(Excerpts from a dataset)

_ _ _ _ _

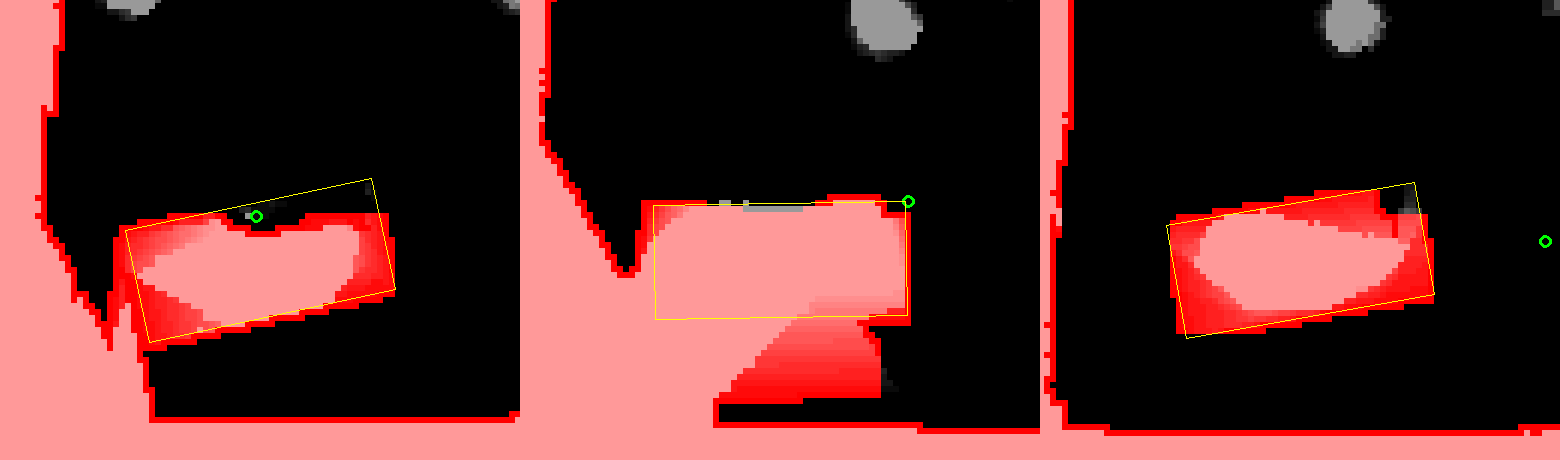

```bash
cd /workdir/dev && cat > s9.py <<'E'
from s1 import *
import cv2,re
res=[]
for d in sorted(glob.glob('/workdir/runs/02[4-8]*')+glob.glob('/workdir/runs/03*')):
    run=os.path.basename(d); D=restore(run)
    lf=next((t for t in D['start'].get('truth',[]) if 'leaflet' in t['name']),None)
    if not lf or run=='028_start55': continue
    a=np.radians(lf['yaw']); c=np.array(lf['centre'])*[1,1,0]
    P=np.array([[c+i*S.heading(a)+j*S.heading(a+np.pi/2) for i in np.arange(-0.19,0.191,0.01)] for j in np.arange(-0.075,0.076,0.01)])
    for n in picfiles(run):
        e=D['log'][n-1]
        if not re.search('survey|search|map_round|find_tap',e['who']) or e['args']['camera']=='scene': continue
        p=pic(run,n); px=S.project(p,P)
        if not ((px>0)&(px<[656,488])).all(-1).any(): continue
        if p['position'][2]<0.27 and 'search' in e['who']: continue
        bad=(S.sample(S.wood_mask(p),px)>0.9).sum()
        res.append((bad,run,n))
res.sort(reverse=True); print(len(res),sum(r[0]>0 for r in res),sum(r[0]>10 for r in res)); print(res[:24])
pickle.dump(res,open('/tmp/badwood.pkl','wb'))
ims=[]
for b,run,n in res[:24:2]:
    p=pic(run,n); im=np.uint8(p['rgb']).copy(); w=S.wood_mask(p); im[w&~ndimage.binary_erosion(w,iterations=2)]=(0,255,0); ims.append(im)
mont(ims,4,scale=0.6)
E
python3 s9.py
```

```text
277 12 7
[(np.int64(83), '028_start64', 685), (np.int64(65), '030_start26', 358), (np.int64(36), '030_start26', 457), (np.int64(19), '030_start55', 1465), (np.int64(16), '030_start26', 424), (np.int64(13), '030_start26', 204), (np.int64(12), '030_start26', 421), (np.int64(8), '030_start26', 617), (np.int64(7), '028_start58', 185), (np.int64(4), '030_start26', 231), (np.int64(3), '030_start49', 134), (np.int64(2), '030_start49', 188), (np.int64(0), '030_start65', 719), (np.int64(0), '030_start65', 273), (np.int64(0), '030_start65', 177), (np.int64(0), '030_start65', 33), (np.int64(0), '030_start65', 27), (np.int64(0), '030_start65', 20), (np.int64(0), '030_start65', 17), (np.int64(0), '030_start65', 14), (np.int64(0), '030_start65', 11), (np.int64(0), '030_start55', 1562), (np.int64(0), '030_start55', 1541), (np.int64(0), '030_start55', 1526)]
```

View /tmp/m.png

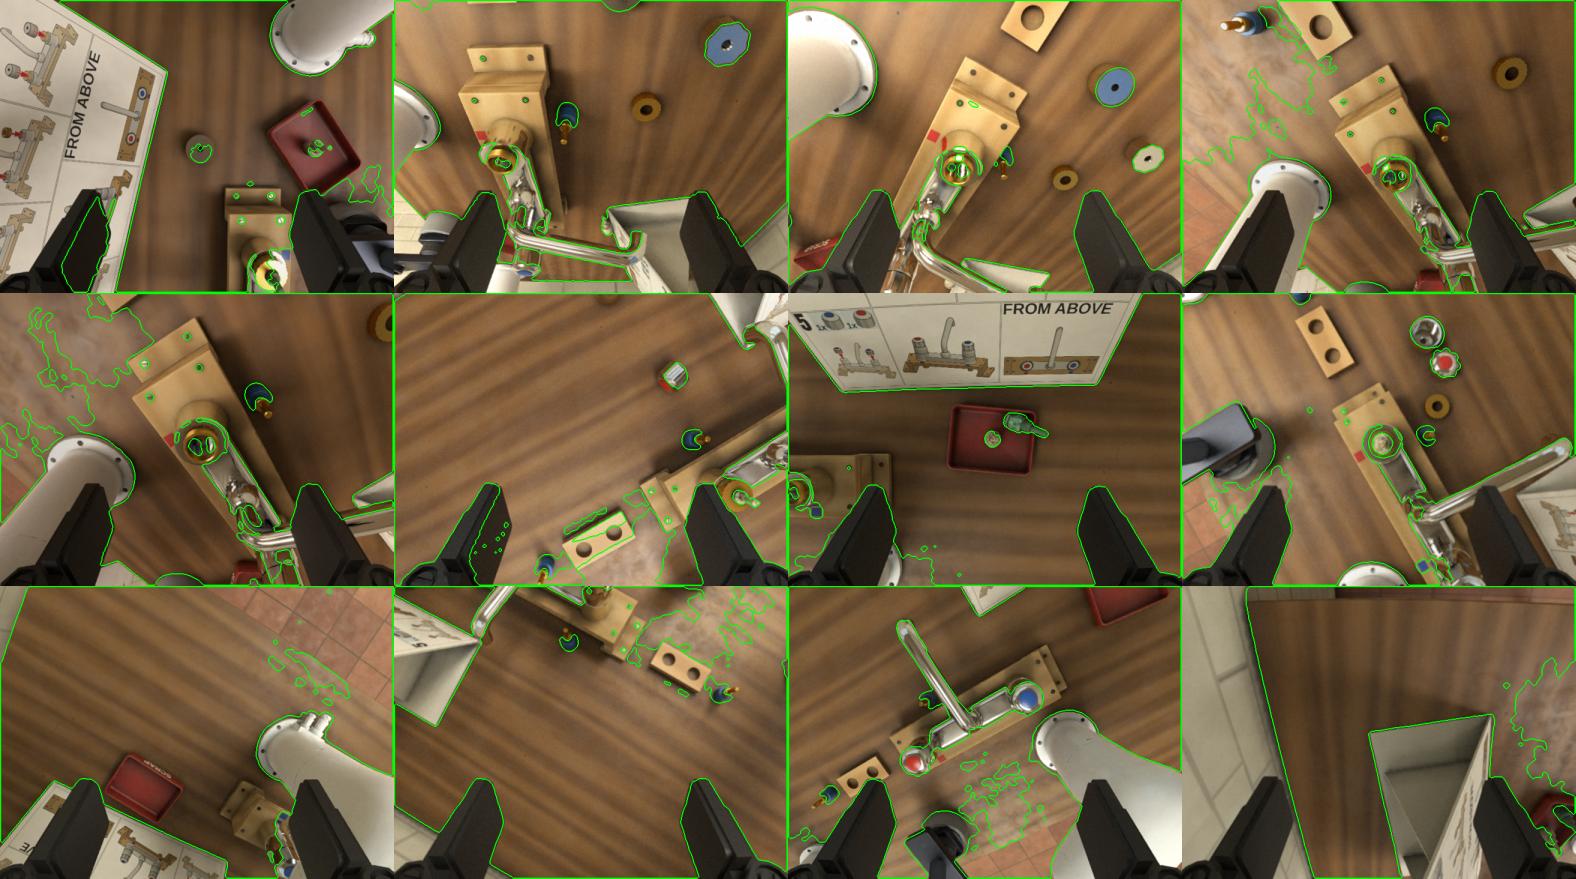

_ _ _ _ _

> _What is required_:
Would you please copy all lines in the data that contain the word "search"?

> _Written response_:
        if not re.search('survey|search|map_round|find_tap',e['who']) or e['args']['camera']=='scene': continue
        if p['position'][2]<0.27 and 'search' in e['who']: continue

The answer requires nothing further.